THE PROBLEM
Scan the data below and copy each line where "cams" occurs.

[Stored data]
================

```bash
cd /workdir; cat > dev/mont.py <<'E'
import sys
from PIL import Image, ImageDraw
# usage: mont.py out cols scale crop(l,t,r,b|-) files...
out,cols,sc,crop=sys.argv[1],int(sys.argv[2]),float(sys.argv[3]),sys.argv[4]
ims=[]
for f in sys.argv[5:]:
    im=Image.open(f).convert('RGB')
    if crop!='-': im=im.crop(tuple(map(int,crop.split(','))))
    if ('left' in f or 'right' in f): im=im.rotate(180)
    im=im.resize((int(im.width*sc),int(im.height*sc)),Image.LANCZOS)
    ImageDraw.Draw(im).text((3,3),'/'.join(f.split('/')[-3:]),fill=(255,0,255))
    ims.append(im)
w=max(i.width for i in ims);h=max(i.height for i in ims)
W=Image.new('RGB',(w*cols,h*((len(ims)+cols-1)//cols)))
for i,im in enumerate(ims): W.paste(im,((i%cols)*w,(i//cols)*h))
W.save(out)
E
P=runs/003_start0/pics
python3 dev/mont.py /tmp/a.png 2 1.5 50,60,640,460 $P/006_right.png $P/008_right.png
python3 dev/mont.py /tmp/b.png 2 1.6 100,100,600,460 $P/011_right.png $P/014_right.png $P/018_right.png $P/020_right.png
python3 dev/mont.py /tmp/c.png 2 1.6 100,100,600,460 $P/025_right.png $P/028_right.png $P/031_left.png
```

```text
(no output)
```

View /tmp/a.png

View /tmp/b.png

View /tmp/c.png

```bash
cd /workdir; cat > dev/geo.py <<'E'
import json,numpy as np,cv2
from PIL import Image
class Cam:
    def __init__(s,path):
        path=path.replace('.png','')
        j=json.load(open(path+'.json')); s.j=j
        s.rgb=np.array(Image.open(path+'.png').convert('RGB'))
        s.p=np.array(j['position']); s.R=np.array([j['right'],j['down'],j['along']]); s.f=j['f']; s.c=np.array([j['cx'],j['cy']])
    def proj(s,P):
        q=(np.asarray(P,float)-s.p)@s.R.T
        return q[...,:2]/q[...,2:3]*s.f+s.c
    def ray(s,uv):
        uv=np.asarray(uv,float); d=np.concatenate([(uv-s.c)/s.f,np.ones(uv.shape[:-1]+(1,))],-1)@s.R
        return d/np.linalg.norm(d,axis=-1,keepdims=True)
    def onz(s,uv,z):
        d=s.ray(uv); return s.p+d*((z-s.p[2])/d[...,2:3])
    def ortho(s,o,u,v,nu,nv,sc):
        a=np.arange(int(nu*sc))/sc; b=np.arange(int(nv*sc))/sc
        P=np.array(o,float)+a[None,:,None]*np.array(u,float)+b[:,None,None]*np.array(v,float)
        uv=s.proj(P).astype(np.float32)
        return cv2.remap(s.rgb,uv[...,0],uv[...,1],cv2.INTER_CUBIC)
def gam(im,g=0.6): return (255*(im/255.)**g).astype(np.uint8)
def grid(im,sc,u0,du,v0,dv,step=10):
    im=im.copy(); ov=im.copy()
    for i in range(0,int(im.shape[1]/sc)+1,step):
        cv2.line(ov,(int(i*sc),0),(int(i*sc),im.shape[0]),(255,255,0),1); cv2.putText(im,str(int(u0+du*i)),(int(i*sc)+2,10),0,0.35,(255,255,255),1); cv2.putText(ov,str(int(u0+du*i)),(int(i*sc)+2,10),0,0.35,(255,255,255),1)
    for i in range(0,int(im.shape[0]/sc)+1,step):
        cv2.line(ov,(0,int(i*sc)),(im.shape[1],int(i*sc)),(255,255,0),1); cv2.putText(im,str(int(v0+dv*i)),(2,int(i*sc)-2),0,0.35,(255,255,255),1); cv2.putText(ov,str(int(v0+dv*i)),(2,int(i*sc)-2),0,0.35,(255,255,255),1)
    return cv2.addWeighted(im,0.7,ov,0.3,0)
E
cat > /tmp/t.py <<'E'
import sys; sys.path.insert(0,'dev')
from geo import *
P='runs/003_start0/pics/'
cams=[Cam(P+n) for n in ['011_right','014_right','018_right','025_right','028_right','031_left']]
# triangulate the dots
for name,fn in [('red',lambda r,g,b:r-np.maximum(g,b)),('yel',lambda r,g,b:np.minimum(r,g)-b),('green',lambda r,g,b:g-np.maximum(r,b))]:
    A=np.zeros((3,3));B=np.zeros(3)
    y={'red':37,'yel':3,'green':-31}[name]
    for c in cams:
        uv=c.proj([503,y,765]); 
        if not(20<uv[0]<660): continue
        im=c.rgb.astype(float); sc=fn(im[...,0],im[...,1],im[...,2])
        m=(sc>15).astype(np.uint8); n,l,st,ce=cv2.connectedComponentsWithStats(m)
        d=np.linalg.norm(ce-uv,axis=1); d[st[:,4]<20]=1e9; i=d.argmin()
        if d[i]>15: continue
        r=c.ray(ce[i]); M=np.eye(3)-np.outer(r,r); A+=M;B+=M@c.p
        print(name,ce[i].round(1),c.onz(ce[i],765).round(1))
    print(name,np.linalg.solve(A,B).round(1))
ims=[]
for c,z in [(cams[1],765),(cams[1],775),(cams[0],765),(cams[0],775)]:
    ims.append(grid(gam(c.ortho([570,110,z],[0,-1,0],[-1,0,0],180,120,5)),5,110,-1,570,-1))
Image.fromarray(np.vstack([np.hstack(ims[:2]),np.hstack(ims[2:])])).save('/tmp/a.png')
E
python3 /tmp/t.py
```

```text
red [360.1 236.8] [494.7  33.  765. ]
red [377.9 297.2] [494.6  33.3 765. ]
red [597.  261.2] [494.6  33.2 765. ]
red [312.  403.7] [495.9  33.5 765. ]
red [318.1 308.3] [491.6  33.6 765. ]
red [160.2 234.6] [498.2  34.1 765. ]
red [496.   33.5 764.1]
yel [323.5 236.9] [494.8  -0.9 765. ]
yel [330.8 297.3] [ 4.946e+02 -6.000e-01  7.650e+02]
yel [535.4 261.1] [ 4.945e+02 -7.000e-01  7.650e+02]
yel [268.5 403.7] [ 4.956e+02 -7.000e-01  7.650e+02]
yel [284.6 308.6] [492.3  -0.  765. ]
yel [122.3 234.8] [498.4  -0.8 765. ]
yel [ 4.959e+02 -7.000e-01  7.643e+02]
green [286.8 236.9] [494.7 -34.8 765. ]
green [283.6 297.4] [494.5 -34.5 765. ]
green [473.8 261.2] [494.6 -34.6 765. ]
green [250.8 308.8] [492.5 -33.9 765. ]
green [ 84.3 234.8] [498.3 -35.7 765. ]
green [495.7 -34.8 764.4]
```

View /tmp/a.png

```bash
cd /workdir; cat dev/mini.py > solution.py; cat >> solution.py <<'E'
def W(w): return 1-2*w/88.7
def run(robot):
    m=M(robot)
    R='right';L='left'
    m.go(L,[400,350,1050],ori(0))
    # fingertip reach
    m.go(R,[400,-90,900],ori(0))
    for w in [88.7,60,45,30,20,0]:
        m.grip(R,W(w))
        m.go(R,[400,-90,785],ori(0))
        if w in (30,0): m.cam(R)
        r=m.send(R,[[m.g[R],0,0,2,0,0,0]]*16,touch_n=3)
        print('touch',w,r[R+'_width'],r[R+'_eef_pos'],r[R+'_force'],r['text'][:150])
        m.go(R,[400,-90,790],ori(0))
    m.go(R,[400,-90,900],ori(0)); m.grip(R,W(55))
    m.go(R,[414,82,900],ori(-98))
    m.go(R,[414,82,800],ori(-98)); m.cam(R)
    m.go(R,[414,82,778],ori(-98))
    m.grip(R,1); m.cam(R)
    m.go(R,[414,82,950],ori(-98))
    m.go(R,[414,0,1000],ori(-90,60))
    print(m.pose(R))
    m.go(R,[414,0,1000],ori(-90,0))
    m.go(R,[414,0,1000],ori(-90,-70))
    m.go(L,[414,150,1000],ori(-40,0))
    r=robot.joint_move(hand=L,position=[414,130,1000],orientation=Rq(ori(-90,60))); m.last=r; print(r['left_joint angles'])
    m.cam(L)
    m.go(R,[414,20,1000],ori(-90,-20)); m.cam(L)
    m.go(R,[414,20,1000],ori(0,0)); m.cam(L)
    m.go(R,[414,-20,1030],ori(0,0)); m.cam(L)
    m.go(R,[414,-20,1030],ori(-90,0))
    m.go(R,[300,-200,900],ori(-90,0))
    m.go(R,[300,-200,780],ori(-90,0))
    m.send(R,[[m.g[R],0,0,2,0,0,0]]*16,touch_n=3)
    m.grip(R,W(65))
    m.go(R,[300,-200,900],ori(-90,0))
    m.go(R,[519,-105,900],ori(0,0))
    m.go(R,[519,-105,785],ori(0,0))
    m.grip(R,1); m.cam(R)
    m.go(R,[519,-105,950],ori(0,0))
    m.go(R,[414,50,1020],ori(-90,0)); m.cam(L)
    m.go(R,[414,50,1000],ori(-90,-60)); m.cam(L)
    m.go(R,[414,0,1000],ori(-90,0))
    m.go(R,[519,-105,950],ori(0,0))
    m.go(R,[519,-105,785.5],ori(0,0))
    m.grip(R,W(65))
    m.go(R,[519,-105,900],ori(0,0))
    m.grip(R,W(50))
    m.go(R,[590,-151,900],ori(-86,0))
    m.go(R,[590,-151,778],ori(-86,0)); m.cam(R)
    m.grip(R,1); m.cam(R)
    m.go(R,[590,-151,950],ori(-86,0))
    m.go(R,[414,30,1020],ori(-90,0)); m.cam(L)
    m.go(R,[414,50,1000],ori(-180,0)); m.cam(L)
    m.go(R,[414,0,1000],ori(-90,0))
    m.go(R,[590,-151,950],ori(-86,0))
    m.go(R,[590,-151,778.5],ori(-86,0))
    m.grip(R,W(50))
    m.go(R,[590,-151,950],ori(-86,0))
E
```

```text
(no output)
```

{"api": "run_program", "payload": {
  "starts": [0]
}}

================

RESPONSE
cams=[Cam(P+n) for n in ['011_right','014_right','018_right','025_right','028_right','031_left']]
    for c in cams:
for c,z in [(cams[1],765),(cams[1],775),(cams[0],765),(cams[0],775)]:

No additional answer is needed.